Un tweet coûteux : Une populiste australienne perd une bataille juridique pour une insulte en ligne
La Cour fédérale a rejeté l'appel de Pauline Hanson, statuant que sa directive numérique à une sénatrice musulmane enfreignait la loi sur la discrimination raciale.

Le discours politique australien a longtemps été caractérisé par une certaine vulgarité robuste, mais la Cour fédérale vient de rappeler aux parlementaires qu'il existe des limites légales à leurs escarmouches sur les réseaux sociaux. Pauline Hanson, la figure de proue pérenne du parti populiste One Nation, a officiellement perdu sa tentative d'annuler une décision pour discrimination raciale. L'affaire est centrée sur une querelle numérique avec la sénatrice Mehreen Faruqi, transformant un échange internet grossier en un débat juridique prolongé sur les limites de la liberté d'expression politique.
La saga a commencé en septembre 2022, dans le contexte du décès de la reine Elizabeth II. Alors que la plupart des personnalités publiques offraient des hommages conventionnels, Faruqi a opté pour une approche différente. La sénatrice a exprimé ses condoléances aux personnes en deuil mais a explicitement refusé de pleurer une monarque qu'elle associait à un empire raciste construit sur les terres et les richesses volées des populations colonisées. Cette critique post-coloniale s'est avérée une cible trop tentante pour Hanson, qui a répondu par une directive numérique suggérant à sa collègue parlementaire de faire ses valises et de retourner au Pakistan.
La riposte de Hanson est rapidement passée du domaine de la diffamation politique à la juridiction de la loi sur la discrimination raciale. Dans une décision initiale de 2024, le juge Angus Stewart a déterminé que la leader de One Nation avait franchi un seuil légal. Il a qualifié sa réponse d'attaque personnelle furieuse empreinte de sentiments anti-musulmans. La directive de déménager a été identifiée comme un trope raciste de longue date qui ciblait implicitement les musulmans, entraînant l'ordre à Hanson de supprimer la publication incriminée et de couvrir les frais de justice de son adversaire.
Ne voulant pas accepter la sanction financière et de réputation, Hanson a porté l'affaire devant la Cour fédérale. Sa défense s'est appuyée sur l'argument selon lequel ses commentaires, aussi abrasifs soient-ils, constituaient une communication politique protégée entre représentants élus. C'était une tentative de présenter une insulte de cour de récréation comme une composante vitale du discours démocratique.
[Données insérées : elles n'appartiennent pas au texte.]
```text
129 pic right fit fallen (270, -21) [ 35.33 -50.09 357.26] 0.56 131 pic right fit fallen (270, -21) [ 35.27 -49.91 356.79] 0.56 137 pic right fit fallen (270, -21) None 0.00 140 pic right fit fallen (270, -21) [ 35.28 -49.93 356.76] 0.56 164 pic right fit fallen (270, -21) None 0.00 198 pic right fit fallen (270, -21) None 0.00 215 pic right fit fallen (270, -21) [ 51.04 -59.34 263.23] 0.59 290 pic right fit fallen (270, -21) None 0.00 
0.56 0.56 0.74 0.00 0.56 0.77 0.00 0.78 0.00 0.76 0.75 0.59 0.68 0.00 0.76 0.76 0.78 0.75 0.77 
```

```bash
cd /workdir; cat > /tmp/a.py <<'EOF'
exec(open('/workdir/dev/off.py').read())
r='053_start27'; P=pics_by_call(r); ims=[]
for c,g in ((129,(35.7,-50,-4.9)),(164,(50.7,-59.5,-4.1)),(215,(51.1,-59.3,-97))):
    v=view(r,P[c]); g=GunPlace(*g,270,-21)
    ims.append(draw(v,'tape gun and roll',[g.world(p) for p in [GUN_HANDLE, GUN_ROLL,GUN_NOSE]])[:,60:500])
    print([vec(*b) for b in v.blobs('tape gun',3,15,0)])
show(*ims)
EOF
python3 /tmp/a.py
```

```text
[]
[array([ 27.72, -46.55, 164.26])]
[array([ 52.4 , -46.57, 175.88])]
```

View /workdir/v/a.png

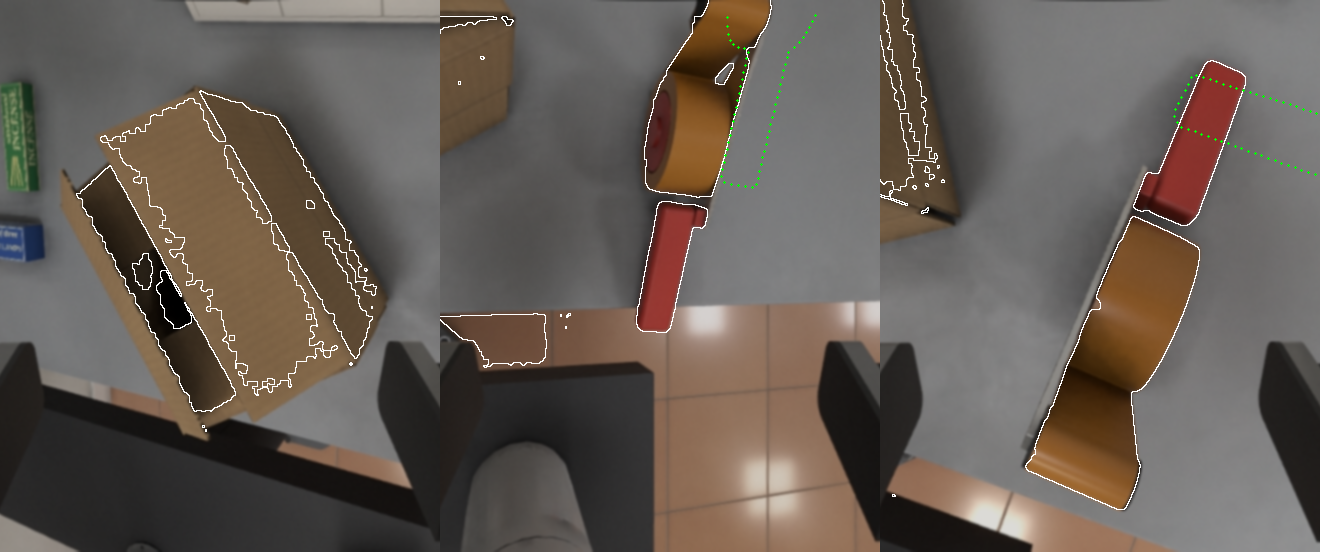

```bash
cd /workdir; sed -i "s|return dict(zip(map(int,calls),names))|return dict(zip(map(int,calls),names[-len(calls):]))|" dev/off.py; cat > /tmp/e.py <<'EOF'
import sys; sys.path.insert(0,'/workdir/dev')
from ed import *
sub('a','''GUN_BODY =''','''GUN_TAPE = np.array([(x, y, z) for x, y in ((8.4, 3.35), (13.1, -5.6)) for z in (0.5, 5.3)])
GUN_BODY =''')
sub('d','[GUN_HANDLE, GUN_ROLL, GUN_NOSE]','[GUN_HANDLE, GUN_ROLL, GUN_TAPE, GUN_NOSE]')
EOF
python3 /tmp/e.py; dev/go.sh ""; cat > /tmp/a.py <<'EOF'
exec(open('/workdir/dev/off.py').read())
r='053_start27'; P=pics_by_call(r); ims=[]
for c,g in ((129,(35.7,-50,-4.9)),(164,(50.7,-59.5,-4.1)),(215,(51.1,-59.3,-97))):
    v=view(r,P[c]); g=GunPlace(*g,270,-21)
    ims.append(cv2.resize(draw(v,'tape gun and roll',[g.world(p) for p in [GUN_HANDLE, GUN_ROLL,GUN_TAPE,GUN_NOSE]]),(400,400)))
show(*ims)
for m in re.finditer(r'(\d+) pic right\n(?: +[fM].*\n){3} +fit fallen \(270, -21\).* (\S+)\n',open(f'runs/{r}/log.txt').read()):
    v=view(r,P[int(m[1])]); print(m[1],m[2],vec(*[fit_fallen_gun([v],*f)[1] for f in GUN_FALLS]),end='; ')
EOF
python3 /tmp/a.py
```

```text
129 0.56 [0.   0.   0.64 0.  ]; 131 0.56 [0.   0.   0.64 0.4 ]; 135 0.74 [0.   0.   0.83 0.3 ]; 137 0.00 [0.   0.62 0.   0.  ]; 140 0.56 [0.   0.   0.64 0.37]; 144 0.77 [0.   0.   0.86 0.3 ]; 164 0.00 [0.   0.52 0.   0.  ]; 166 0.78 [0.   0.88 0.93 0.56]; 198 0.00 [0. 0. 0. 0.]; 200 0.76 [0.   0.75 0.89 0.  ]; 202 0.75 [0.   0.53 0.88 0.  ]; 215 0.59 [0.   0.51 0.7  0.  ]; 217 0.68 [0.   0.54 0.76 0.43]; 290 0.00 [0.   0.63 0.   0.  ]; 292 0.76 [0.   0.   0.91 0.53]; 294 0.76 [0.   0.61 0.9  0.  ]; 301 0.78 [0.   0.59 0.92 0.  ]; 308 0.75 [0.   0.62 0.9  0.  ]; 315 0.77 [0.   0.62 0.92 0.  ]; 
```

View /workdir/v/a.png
La juge Melissa Perry n'a pas du tout été convaincue par cette manœuvre constitutionnelle, rejetant l'appel lundi et confirmant le jugement initial.
En dehors de la salle d'audience, Faruqi a présenté le résultat judiciaire comme un triomphe définitif sur le sectarisme. La sénatrice a qualifié la décision de victoire pour quiconque dont la place dans le pays avait été rendue conditionnelle, affirmant que la poursuite des auteurs de racisme était l'objectif principal de son action en justice. Elle a également fermement rejeté l'idée que le discours de haine puisse être protégé par le concept de liberté d'expression. Pendant ce temps, le public australien est laissé à observer un paysage politique où les différences idéologiques sont de plus en plus réglées par des juges plutôt que par des électeurs, et où un bref message en ligne peut entraîner une épreuve juridique de plusieurs années.